Analysis of Insurance Prospects in Central America at Second Kuartal of 2011

The slow economic recovery in most of Central America after the crisis of 2009 and 2010 continue to affect the insurance industry. With a combined annual economic growth of only 5% (in dollars), six Central American countries (El Salvador, Costa Rica, Guatemala, Honduras, Nicaragua and Panama) have not succeeded balancing their economic growth.



Quoted from www.latindailyfinancialnews.com Fitch believes, however, that growth will remain moderate in 2011, with hopes of economic recovery than expected for most state agencies, although less pronounced in El Salvador.

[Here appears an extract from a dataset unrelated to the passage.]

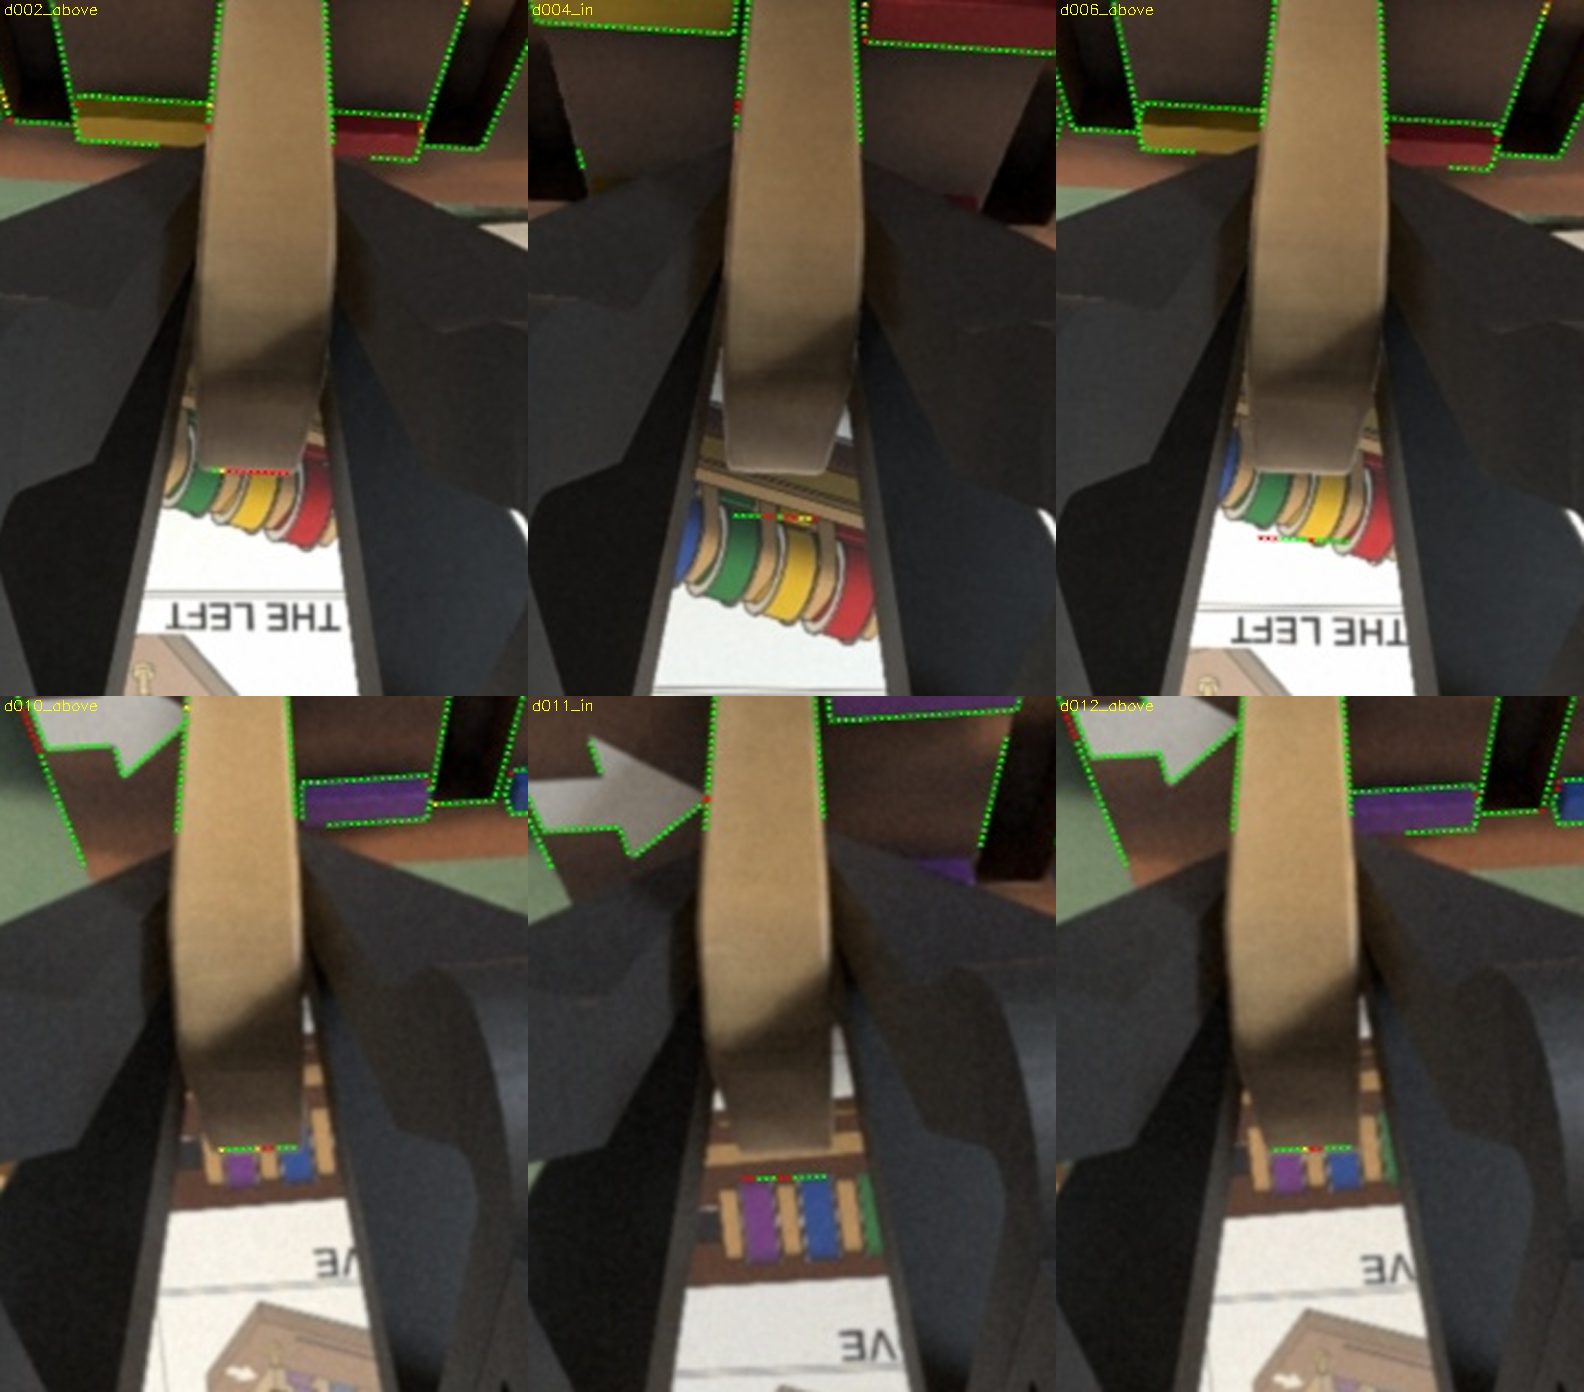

Fitch will monitor the impact of economic developments in the financial profile of an insurance company rated in the region to take action it deems appropriate.

In late September 2010, El Salvador, Costa Rica and Nicaragua showed decreased performance due to decreased operational efficiency, while maintaining the relative stability of the level of claims, while other countries saw improvements in the last index, including Guatemala, which, however, still has the highest level about 100%, as in Nicaragua. Interest income continues to be an important factor contributing to the insurance industry in the region, especially in Costa Rica and Honduras, in the first case, the registration of a broad investor base, while in Honduras, which is associated with the investment portfolio is relatively high. Meanwhile, the situation remains calm is similar to previous years, such as Guatemala and Nicaragua with a larger displacement than a passive way to rank measures, taking into account the average capitalization lower than your current company. Adequate liquidity position in all countries, although more stringent in the Guatemala and Nicaragua.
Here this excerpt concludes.